Em Portugal, as judiarias começaram a desaparecer após o Edito de Expulsão de 1496, emitido pelo rei D. Manuel I, que obrigou os judeus a se converterem ao cristianismo ou a deixarem o país. Muitos judeus se tornaram “cristãos-novos” e continuaram a ser perseguidos pela Inquisição, mesmo após o fim oficial das judiarias.

    Herança judaica em Portugal

    Portugal preserva várias heranças judaicas em costumes, arquitetura, culinária e expressões culturais, principalmente em cidades pequenas ou vilas rurais onde houve presença judaica na idade média.  Muitos desses elementos foram absorvidos e reinterpretados pela cultura portuguesa, tornando-se parte da identidade nacional, embora tenham origens judaicas. Abaixo estão alguns exemplos:

    1) Pão ázimo na Páscoa:

    Em regiões como Castelo de Vide e Belmonte, o pão ázimo (sem fermento) é preparado durante a Páscoa, mantendo uma prática similar ao matzá judaico. Este pão simboliza a Páscoa judaica, ou Pessach, e é uma herança dos judeus ibéricos.

    2) Rituais de purificação:

    Em algumas comunidades rurais, ainda existem práticas de banho ritual para purificação, especialmente entre mulheres após o ciclo menstrual, uma tradição derivada do mikvá judaico, adaptada ao contexto português.

    3) Evitar carne de porco:

    Em várias aldeias portuguesas, especialmente em Trás-os-Montes e na Beira Interior, ainda há famílias que evitam carne de porco, uma prática ligada às leis kosher judaicas. Mesmo entre famílias cristãs, essa aversão persiste como uma tradição familiar sem explicação aparente.

    4) Sepulturas voltadas para Jerusalém:

    Em antigos cemitérios, é possível encontrar sepulturas orientadas para o leste, em direção a Jerusalém. Esse posicionamento era tradicional nas práticas judaicas e pode ser visto em várias cidades portuguesas, como em Castelo de Vide e em Belmonte.
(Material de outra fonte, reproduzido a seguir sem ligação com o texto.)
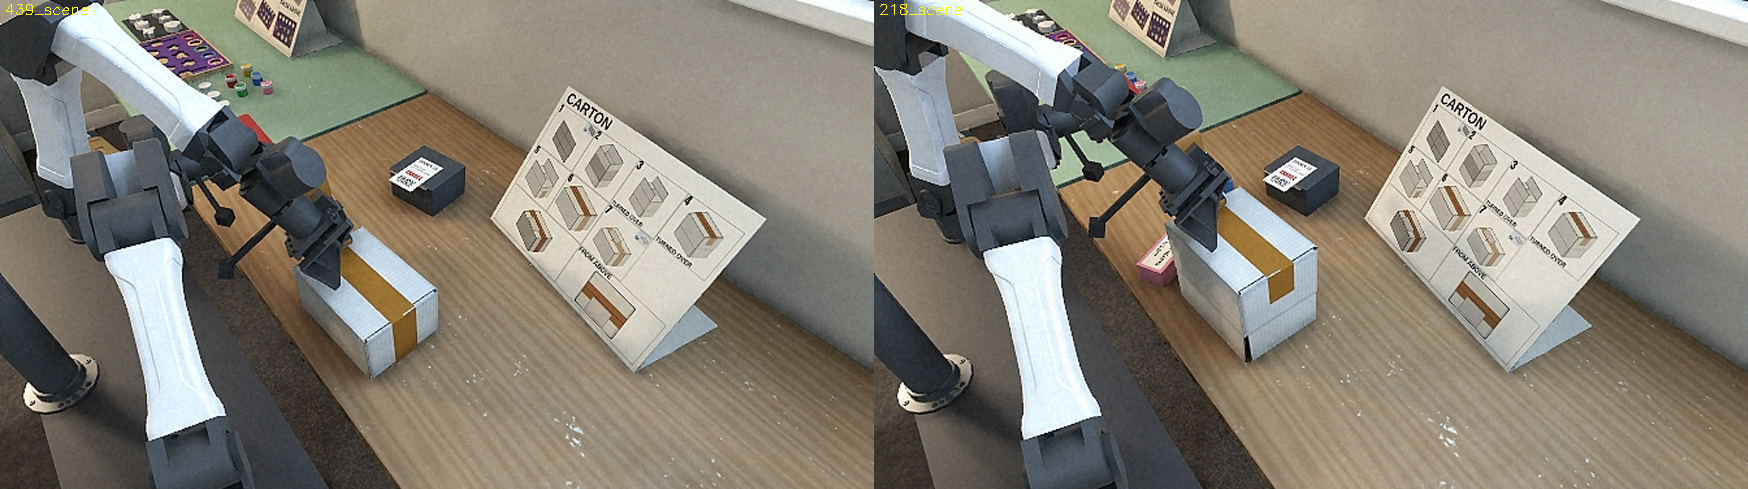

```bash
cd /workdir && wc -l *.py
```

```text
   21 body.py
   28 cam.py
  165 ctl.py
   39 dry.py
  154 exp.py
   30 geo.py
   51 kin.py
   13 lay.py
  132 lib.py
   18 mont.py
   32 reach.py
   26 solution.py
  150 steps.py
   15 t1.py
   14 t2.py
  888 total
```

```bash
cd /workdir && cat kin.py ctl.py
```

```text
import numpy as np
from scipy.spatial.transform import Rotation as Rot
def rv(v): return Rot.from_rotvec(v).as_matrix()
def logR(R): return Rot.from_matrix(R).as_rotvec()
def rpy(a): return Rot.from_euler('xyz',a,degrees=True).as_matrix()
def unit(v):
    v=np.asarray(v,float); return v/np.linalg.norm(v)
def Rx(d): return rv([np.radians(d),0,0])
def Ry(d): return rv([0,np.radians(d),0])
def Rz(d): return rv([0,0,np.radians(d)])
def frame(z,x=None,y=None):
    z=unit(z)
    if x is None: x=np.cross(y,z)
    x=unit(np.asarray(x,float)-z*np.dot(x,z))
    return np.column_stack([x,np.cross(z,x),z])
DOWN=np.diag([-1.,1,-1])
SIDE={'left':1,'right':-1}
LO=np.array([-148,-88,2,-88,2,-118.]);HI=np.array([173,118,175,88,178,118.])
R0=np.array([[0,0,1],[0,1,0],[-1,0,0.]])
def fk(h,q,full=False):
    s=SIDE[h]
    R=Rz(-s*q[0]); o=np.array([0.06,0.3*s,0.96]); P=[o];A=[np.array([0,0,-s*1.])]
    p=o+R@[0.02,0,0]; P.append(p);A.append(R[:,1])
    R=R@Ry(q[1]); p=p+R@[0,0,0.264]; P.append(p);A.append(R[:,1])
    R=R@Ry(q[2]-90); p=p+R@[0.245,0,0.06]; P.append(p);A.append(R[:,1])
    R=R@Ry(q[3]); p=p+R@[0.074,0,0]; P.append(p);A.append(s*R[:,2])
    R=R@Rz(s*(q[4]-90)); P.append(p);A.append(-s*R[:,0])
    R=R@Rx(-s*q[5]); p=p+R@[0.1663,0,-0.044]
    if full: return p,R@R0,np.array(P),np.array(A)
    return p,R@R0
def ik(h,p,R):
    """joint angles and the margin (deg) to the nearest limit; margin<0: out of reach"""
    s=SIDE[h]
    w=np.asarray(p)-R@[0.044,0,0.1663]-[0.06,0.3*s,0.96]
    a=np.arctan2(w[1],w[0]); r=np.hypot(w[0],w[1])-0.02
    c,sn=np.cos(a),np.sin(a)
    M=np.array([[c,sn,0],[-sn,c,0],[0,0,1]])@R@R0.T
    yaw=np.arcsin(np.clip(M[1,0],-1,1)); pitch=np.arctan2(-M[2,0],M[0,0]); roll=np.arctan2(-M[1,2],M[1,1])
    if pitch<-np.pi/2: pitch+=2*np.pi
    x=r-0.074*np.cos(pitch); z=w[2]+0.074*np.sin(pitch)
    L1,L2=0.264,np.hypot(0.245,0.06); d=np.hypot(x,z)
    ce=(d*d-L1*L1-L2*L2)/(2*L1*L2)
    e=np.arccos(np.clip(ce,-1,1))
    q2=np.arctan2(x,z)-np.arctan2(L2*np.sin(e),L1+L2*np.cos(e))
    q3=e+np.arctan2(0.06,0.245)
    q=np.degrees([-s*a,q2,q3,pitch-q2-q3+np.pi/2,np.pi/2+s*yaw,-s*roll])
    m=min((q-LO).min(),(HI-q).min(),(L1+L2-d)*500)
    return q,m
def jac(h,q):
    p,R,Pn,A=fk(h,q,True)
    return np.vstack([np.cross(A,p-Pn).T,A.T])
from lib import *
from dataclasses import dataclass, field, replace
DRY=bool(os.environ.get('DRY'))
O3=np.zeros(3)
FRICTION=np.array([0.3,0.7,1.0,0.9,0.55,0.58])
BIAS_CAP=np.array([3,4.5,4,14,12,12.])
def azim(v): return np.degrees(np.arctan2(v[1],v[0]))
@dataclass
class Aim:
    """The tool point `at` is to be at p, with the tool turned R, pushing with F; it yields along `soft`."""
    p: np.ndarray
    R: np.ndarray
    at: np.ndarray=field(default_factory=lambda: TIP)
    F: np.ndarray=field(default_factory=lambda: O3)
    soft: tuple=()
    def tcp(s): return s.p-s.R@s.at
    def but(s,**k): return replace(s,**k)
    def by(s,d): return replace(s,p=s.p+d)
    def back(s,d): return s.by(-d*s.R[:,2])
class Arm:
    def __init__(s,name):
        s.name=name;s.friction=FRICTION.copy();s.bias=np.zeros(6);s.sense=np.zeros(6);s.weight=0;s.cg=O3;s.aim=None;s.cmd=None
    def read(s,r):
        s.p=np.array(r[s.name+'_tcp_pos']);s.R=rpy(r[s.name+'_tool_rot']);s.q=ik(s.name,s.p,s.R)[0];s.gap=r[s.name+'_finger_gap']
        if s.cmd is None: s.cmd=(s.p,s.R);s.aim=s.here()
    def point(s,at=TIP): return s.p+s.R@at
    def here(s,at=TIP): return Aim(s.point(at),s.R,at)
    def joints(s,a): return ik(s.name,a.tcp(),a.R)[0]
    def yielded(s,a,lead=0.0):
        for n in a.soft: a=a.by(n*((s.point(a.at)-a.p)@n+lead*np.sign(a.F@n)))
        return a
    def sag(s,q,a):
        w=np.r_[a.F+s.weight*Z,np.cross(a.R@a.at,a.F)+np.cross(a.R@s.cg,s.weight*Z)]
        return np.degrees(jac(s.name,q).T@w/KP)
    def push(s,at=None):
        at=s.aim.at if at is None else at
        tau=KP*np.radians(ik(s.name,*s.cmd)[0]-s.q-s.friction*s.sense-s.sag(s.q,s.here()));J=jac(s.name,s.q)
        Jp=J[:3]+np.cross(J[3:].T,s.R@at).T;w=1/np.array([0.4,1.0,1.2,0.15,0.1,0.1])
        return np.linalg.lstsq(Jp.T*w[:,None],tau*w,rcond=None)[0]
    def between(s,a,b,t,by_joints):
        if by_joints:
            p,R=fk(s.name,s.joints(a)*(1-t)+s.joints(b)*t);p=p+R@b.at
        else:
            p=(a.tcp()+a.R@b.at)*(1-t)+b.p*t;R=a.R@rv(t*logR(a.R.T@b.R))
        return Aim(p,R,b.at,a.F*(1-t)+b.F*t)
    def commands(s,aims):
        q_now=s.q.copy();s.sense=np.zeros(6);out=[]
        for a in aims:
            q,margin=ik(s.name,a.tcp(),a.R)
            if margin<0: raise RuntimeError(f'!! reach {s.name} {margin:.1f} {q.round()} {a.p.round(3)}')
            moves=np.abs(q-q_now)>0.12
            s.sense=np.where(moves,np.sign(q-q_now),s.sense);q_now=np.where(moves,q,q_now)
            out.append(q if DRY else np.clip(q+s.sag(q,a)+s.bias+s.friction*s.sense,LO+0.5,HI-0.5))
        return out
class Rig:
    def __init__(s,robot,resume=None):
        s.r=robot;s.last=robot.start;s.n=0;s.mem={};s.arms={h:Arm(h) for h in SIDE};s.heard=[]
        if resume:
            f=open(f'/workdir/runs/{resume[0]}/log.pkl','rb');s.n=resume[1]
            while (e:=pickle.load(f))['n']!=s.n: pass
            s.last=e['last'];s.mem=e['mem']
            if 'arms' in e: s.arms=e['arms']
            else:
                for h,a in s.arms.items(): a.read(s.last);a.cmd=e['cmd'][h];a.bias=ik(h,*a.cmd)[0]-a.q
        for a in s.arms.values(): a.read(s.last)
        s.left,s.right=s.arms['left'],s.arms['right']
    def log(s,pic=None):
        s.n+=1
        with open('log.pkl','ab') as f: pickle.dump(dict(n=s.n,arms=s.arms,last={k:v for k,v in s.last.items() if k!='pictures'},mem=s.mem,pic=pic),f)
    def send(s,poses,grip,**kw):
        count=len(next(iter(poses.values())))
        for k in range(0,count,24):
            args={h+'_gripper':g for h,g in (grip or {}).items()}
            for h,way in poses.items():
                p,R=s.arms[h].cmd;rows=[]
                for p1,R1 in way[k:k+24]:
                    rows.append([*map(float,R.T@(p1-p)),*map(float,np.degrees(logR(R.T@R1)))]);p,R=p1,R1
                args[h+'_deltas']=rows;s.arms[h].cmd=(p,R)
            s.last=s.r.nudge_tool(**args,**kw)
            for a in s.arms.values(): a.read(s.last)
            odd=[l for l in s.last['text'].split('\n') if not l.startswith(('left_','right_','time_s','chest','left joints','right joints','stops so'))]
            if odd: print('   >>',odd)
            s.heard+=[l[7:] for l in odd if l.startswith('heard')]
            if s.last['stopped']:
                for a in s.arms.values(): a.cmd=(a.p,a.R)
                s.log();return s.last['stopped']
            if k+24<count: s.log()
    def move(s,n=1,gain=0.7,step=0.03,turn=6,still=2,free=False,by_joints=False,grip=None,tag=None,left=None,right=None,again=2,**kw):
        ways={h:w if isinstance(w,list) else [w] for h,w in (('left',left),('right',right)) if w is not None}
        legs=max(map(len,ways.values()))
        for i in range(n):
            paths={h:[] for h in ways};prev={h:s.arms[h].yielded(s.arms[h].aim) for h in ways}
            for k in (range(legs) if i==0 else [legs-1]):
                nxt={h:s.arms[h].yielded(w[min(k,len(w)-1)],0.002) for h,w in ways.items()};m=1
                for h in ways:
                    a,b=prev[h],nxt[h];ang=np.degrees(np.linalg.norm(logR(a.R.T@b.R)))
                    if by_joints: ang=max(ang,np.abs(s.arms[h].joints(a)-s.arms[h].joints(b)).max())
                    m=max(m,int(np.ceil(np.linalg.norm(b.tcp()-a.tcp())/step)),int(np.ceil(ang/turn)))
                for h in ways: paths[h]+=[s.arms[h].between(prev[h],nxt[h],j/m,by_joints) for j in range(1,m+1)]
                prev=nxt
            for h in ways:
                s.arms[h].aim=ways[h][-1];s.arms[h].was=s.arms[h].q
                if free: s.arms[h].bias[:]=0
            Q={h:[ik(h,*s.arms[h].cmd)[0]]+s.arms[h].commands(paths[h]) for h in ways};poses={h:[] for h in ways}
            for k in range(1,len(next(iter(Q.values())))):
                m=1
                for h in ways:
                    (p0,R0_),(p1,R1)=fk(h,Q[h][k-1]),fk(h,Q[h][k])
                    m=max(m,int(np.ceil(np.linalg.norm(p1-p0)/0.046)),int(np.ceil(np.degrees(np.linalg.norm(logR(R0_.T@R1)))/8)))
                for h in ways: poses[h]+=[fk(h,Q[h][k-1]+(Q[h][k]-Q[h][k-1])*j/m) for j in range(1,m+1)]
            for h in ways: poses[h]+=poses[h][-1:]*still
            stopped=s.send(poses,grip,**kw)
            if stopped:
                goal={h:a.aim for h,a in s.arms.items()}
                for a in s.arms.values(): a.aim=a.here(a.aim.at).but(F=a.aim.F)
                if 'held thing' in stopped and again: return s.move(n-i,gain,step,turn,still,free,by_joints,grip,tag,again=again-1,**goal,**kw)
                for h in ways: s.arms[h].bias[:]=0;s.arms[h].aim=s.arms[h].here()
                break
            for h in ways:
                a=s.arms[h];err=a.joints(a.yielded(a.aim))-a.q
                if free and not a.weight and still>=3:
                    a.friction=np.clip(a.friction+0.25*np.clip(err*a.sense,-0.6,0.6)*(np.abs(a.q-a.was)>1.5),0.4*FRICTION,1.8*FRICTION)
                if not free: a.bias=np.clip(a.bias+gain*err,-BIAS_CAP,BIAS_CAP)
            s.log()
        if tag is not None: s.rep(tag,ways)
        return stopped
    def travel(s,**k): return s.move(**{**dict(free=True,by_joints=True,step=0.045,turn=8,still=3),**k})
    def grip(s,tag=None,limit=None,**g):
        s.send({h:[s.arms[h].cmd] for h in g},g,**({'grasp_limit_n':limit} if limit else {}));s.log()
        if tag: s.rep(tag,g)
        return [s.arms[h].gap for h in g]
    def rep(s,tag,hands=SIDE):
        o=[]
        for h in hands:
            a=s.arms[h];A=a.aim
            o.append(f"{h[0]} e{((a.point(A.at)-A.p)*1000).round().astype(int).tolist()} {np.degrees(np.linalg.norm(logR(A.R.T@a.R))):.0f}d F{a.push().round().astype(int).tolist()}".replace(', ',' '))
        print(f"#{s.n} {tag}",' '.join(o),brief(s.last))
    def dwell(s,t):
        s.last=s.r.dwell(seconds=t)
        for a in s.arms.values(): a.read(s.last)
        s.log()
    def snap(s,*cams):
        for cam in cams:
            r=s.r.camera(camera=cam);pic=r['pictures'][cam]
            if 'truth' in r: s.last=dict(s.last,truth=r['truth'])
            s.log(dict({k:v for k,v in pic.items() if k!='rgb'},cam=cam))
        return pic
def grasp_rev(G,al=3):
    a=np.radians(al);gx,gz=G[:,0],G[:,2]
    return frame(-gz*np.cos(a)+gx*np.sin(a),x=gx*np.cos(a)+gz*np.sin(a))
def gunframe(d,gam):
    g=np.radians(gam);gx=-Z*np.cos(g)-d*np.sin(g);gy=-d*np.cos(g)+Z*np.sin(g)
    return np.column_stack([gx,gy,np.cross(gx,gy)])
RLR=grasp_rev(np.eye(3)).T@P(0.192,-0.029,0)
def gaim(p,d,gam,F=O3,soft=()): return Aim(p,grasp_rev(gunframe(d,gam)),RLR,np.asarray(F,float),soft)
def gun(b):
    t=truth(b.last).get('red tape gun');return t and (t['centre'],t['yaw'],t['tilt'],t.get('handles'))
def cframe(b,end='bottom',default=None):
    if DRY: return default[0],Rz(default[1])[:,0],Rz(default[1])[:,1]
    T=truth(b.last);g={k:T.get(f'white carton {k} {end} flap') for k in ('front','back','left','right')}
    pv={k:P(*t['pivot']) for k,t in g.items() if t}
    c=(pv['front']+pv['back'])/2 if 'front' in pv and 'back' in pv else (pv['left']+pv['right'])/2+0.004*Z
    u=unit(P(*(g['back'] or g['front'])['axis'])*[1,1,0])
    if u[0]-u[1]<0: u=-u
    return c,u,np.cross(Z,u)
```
    5) Uso de velas às sextas-feiras:

    Em algumas aldeias, ainda se mantém o costume de acender velas na sexta-feira ao pôr do sol, uma tradição judaica do Shabat, praticada de forma discreta por descendentes de cristãos-novos.

    6) Benção dos filhos:

    A prática de abençoar os filhos ao final do dia ou na sexta-feira, com as mãos sobre a cabeça, ainda é encontrada em certas famílias. Esta é uma tradição judaica adaptada que sobreviveu entre descendentes de judeus portugueses.

    7) Receitas judaicas na culinária portuguesa:

    Pratos como a alheira (linguiça feita com pão, aves e especiarias, sem carne de porco) foram criados pelos judeus para simular o consumo de carne de porco e assim evitar suspeitas da Inquisição. Hoje, a alheira é um prato típico português.

    8) Nomes de família de “cristãos-novos“:

    Muitos sobrenomes como Pereira, Oliveira, Carvalho, Nunes e Mendes têm raízes em famílias de cristãos-novos, uma forma de manter uma identidade sem revelar sua origem judaica. Esses sobrenomes estão entre os mais comuns em Portugal até hoje.

    9) Tradição de comer peixe na sexta-feira:

    Em Portugal, há um costume difundido de consumir peixe na sexta-feira, possivelmente influenciado pela prática judaica de preparar peixes antes do Shabat, já que era um alimento que podia ser consumido frio no sábado.

    10) Arquitetura com marcas de mezuzá:

    Em diversas casas históricas, especialmente em vilas como Belmonte, Castelo de Vide e Tomar, é possível ver marcas nas portas onde antes ficava a mezuzá (um pergaminho com versos da Torá). Estes marcos nas ombreiras das portas ainda são visíveis em algumas casas.

    11) Festas e celebrações anuais:

    A Festa dos Tabuleiros em Tomar, embora atualmente cristianizada, tem raízes em antigas festas judaicas, com algumas similaridades com o Sukkot (Festa das Cabanas). Algumas tradições foram transformadas ao longo dos séculos, mas ainda preservam vestígios das práticas judaicas.

    Essas heranças são testemunhos da resiliência da cultura judaica em Portugal, sobrevivendo de forma adaptada e integrada à cultura nacional.